(695e) Overcoming Lignin Agglomeration during Pyrolytic Sugar Production in a Fluidized Bed

Fast pyrolysis of acid infused biomass has enabled over 300% increase in sugars derived from the biomass carbohydrate fraction. Our research goal was to investigate the problem of lignin and carbohydrate interaction after acid infusion: promoting agglomeration and ultimately inhibiting volatilization of both the sugars and the phenolics. Increasing the production of sugars during fast pyrolysis is important because the sugars can be used for fermentation to biofuels and important chemicals currently derived from petroleum. Understanding the interactions is crucial to the advancement of thermochemical conversion technology utilizing acid pretreatment for enhanced sugar production. Alkali and alkaline earth metals (AAEM) found in biomass have negative impact on sugar yields during fast pyrolysis, catalyzing the formation of low molecular weight species. Inductively coupled plasma (ICP) determination of alkali and alkaline earth metals was performed on the biomass to determine the amount of acid infusion needed to neutralize the negative effects of the AAEM. The acid infused biomass samples were pyrolyzed using a 2 kg/h fluidized bed reactor. The biomass, the equivalency ratio which influences reactor operability, the amount of acid infusion, and neutralization steps, were varied followed by evaluation using various instrumentation. Thermogravimetric Analysis (TGA) was performed on each of the biomass samples for comparison to the starting biomass. Fourier transform infrared spectroscopy (FTIR) of the biomass was utilized for each of the pretreatment approaches. Specific wavelengths were selected that are attributed to either lignin or cellulose.
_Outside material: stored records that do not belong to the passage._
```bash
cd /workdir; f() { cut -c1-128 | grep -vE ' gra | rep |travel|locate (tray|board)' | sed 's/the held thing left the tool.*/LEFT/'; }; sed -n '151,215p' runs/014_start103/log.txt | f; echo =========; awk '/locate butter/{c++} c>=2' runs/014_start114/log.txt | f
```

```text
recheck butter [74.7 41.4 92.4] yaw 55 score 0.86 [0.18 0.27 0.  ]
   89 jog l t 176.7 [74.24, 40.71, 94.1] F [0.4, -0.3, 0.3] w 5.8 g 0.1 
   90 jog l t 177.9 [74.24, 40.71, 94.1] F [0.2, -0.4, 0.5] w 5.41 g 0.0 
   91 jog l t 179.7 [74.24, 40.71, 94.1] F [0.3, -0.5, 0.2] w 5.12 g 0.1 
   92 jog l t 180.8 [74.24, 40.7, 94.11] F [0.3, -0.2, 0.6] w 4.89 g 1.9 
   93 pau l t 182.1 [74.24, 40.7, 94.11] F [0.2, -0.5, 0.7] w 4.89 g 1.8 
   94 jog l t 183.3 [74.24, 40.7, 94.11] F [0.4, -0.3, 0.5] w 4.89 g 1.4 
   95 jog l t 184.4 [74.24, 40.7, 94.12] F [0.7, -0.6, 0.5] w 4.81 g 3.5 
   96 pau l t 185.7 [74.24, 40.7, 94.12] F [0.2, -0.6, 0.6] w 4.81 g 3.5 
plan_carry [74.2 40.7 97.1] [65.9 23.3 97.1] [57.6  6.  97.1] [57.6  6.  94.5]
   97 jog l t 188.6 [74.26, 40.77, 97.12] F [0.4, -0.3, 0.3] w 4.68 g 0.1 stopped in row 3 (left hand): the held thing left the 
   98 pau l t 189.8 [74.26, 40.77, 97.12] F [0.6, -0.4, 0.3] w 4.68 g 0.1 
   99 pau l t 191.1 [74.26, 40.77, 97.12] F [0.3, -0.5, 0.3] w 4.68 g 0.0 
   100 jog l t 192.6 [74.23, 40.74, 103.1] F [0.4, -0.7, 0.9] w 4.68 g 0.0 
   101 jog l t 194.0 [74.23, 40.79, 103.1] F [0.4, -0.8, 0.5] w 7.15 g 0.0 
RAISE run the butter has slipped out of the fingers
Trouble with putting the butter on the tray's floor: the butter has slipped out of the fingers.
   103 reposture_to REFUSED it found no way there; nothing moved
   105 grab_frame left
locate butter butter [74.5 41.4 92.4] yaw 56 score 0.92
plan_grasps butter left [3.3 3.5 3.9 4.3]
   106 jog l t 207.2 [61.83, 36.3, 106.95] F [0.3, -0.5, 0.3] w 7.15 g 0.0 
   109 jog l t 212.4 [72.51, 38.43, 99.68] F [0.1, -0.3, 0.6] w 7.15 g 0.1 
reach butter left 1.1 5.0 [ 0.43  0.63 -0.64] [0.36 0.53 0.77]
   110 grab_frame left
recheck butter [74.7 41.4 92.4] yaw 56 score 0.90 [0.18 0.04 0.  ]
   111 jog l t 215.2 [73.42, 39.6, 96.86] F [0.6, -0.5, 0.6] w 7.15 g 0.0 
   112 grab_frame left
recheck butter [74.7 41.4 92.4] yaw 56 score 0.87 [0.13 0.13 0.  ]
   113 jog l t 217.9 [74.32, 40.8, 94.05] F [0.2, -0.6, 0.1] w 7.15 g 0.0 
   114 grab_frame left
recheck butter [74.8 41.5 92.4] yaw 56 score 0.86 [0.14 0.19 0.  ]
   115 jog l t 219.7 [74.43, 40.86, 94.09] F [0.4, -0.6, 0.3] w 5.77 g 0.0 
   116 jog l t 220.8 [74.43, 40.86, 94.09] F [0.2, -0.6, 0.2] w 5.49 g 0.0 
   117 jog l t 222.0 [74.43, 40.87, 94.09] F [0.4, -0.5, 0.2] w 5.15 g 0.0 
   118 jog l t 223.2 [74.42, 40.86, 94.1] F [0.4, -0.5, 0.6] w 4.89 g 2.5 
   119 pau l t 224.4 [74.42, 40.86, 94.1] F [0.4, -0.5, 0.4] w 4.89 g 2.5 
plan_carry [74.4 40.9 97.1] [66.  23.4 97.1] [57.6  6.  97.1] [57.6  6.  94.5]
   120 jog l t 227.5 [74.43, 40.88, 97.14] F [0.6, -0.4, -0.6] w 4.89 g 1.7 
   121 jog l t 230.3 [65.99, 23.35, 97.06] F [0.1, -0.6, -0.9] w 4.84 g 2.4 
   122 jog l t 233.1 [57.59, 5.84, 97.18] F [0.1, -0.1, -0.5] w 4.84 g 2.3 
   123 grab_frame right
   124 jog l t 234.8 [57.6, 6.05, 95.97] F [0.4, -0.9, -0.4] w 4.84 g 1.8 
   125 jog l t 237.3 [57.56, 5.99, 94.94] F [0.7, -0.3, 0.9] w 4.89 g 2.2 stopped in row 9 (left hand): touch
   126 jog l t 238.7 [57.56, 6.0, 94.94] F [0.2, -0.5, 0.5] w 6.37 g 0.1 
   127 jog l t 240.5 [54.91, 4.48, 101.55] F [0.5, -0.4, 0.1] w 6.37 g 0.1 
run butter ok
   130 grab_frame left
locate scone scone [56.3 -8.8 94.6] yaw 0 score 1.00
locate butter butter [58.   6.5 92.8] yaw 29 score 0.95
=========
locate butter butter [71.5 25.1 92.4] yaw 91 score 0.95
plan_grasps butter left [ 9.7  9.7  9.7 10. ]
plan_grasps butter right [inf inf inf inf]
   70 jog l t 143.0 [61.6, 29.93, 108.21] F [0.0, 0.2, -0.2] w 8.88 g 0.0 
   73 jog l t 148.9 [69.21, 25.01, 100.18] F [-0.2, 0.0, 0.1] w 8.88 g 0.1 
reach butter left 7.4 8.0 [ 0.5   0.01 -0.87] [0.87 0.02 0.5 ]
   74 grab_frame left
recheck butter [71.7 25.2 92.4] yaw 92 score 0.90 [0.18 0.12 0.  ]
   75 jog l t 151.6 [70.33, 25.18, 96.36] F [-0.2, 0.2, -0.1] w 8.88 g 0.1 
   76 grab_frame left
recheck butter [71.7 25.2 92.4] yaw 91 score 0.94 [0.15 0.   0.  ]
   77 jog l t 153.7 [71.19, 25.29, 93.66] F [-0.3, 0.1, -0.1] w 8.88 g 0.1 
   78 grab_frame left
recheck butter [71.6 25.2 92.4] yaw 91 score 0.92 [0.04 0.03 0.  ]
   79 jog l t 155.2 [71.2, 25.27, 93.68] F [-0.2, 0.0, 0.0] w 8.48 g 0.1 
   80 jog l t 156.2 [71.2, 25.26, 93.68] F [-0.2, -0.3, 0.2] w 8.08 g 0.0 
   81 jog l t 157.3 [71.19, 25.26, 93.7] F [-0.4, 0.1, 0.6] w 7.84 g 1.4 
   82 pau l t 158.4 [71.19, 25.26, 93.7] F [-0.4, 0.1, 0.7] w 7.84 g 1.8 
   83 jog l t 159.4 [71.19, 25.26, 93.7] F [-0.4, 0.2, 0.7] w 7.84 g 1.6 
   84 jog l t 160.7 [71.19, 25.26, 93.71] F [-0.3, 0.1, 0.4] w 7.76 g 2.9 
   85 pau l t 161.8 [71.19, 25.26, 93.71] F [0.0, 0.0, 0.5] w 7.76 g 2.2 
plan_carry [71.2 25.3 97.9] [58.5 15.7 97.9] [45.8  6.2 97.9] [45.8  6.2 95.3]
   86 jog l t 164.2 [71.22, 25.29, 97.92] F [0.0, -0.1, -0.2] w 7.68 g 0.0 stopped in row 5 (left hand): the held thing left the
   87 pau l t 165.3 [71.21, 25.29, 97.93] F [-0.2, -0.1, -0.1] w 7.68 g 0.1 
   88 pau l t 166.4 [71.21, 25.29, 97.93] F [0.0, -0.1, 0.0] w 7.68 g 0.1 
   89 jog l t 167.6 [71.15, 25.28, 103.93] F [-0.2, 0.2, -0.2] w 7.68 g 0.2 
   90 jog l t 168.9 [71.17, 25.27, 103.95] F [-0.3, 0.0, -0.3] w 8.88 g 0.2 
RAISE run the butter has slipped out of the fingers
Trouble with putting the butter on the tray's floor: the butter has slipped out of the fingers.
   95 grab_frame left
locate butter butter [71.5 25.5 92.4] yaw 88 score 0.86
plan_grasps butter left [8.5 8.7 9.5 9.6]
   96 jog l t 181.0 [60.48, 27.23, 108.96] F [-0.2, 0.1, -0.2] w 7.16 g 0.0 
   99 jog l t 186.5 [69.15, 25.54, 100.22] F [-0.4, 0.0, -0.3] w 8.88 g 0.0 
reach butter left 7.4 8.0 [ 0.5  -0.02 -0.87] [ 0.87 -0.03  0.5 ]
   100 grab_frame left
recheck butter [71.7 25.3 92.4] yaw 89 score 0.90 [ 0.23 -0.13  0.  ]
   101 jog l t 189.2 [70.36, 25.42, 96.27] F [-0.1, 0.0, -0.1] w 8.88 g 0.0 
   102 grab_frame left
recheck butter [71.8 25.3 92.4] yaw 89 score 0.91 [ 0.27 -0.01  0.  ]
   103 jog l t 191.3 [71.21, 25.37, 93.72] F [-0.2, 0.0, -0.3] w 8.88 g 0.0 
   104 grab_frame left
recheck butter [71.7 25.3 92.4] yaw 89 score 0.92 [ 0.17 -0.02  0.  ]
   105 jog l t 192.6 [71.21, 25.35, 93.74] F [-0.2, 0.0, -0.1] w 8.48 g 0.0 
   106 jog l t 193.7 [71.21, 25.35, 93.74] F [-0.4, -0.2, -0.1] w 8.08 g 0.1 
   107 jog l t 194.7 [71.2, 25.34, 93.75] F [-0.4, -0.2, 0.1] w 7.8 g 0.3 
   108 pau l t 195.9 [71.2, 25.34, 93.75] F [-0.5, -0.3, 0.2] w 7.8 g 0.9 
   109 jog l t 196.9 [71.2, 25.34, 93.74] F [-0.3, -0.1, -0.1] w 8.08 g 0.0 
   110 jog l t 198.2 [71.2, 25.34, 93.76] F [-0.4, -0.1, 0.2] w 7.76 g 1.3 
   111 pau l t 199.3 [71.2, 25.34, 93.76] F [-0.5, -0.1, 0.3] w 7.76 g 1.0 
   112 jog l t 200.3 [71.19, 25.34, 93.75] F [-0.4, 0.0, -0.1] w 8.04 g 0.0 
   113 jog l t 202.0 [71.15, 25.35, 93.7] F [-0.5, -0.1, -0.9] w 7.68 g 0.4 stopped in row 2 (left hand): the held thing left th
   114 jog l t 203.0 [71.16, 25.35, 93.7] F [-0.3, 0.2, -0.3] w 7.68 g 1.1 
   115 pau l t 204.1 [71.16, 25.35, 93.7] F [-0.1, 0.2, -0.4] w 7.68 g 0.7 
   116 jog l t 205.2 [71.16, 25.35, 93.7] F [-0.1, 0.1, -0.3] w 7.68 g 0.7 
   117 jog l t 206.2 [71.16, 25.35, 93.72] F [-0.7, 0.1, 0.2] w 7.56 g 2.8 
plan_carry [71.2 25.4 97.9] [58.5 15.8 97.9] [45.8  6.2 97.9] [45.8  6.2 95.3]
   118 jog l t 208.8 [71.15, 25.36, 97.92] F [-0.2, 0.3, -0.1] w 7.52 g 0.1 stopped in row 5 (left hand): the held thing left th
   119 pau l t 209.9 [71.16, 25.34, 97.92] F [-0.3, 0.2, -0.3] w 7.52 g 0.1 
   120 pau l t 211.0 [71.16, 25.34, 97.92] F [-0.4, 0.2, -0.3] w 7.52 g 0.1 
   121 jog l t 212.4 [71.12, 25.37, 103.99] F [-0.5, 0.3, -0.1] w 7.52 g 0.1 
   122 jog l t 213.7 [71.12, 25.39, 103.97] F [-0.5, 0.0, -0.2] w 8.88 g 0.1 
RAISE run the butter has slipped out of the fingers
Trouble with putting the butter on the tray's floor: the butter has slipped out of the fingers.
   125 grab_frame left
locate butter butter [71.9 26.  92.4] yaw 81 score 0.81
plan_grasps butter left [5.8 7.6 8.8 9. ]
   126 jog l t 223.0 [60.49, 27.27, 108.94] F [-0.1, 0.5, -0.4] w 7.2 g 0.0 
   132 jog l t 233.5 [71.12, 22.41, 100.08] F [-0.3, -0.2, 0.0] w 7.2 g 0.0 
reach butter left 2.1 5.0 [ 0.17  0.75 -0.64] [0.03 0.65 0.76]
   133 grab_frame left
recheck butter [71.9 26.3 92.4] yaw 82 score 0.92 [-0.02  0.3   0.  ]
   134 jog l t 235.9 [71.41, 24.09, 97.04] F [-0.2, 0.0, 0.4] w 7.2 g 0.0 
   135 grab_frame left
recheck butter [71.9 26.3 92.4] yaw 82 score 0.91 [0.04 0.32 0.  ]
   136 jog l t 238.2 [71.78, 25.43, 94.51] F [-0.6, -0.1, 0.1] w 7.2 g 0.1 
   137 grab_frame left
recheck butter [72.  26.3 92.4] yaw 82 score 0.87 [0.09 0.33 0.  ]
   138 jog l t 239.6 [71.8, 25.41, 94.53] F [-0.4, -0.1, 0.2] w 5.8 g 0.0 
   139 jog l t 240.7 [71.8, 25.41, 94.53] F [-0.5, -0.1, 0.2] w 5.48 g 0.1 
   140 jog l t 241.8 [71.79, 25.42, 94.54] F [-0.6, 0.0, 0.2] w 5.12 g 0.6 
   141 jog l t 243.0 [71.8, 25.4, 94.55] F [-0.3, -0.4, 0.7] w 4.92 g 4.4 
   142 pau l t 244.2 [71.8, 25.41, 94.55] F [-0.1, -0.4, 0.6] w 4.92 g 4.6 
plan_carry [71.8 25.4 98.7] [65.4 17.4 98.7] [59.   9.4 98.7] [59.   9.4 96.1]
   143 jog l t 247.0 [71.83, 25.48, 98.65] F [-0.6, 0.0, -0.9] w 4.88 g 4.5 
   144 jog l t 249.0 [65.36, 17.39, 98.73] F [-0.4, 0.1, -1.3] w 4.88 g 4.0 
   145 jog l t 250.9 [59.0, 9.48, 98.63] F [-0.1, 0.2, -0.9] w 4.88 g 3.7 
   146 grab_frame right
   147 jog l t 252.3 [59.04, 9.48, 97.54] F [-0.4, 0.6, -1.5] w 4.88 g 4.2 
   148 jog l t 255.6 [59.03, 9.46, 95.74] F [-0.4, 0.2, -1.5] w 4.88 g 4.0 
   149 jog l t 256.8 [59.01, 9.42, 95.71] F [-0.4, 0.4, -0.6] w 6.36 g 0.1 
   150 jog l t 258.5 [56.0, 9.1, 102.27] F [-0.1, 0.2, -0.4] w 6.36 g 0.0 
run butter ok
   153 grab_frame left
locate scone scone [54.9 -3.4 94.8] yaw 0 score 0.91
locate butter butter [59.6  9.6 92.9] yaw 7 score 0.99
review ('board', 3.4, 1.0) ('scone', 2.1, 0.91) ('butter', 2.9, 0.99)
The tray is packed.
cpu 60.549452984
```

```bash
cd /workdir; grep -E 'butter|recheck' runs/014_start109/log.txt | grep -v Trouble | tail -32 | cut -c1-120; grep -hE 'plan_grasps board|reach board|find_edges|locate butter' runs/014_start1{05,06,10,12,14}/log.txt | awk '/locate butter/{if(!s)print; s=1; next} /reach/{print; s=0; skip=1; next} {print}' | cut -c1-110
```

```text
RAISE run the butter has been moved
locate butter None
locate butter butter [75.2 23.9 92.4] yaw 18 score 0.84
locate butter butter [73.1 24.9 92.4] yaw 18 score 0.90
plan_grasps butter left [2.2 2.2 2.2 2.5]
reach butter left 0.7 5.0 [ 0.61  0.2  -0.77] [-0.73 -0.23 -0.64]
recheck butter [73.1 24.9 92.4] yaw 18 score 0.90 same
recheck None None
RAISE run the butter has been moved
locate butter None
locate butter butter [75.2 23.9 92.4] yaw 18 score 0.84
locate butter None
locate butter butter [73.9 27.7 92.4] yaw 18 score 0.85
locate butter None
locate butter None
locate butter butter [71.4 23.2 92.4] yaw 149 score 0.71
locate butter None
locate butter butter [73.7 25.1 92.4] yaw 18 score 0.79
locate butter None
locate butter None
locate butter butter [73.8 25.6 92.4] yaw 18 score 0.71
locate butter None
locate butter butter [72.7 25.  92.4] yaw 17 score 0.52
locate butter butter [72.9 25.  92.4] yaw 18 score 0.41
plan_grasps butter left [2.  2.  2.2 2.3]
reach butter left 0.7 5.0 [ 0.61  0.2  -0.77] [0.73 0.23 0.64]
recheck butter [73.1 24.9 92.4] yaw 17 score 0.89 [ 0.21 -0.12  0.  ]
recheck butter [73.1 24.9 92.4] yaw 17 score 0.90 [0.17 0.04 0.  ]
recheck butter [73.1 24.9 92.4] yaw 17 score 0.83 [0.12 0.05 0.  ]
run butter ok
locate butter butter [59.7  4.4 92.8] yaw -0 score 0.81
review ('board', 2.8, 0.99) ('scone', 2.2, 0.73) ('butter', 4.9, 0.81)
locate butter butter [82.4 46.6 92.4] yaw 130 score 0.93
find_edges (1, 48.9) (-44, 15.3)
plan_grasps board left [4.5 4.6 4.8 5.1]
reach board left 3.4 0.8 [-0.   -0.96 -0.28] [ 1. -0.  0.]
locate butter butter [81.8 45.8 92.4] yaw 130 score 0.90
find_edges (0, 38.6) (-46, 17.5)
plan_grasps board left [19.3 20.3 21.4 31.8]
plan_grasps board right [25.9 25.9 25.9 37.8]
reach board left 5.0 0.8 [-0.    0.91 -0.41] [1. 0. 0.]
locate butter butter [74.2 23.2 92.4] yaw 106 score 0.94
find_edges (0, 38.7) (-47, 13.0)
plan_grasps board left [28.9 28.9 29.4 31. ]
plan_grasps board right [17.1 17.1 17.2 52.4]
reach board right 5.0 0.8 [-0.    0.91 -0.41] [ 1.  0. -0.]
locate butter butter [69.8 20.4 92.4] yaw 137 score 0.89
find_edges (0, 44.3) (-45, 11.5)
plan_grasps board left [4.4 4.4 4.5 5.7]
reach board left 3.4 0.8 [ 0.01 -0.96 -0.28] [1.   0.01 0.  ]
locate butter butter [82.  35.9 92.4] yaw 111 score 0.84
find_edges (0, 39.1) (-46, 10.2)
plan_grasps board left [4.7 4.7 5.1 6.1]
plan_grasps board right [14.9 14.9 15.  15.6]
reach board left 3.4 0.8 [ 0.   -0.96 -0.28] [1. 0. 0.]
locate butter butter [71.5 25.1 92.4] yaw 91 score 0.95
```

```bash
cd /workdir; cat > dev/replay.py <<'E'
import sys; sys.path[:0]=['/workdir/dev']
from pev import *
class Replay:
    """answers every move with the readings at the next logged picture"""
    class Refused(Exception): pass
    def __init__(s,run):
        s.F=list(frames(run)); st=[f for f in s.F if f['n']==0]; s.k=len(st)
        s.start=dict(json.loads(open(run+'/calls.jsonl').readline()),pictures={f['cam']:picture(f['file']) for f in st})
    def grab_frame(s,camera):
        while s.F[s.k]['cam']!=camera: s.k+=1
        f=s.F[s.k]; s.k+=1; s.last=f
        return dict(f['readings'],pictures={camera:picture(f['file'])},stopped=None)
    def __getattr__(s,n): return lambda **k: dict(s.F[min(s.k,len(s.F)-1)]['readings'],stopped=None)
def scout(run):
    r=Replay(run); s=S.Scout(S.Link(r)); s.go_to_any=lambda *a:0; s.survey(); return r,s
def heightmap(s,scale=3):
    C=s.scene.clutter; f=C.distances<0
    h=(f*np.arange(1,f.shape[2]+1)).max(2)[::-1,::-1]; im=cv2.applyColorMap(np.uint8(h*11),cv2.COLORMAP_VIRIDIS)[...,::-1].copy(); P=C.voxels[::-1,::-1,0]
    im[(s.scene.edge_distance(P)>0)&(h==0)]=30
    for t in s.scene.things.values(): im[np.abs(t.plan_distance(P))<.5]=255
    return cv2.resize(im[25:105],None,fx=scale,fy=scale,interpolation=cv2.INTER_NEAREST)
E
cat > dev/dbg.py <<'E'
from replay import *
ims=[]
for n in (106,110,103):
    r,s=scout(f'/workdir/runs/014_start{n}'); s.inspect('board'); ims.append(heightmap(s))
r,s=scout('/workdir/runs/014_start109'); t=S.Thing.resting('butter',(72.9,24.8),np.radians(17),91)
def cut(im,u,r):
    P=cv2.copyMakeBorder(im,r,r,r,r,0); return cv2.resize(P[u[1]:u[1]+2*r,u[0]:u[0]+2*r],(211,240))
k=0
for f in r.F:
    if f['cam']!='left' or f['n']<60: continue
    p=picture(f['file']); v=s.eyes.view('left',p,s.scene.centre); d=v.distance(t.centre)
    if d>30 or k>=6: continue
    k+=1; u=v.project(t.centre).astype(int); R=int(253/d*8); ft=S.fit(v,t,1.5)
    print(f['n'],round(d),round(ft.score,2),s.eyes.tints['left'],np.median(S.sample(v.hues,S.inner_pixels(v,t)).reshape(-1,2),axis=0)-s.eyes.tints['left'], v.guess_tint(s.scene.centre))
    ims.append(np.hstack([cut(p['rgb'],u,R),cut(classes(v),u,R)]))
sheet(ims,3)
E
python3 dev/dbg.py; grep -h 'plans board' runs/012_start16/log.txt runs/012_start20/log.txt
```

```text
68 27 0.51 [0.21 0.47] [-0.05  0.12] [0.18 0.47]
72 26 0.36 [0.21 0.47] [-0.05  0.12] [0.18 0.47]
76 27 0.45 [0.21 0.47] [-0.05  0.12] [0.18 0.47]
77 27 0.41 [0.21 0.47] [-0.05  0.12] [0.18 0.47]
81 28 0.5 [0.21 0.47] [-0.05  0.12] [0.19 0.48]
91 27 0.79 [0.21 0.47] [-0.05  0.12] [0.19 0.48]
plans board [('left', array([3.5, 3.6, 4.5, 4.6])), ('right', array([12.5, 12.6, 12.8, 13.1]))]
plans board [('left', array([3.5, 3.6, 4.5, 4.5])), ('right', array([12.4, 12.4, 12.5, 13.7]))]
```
Net integration of the intensities of the same absorption bands were compared between experimental parameters. Both hydrolysable and water soluble sugars quantities were established between the different pretreatments by high performance liquid chromatography (HPLC), while the relative molecular weight distribution of the phenolics was determined by gel permeation chromatography (GPC). Mass balances were obtained for each reactor run. With this approach we have accomplished uninterrupted fast pyrolysis of acid infused biomass with dramatically increased sugar production.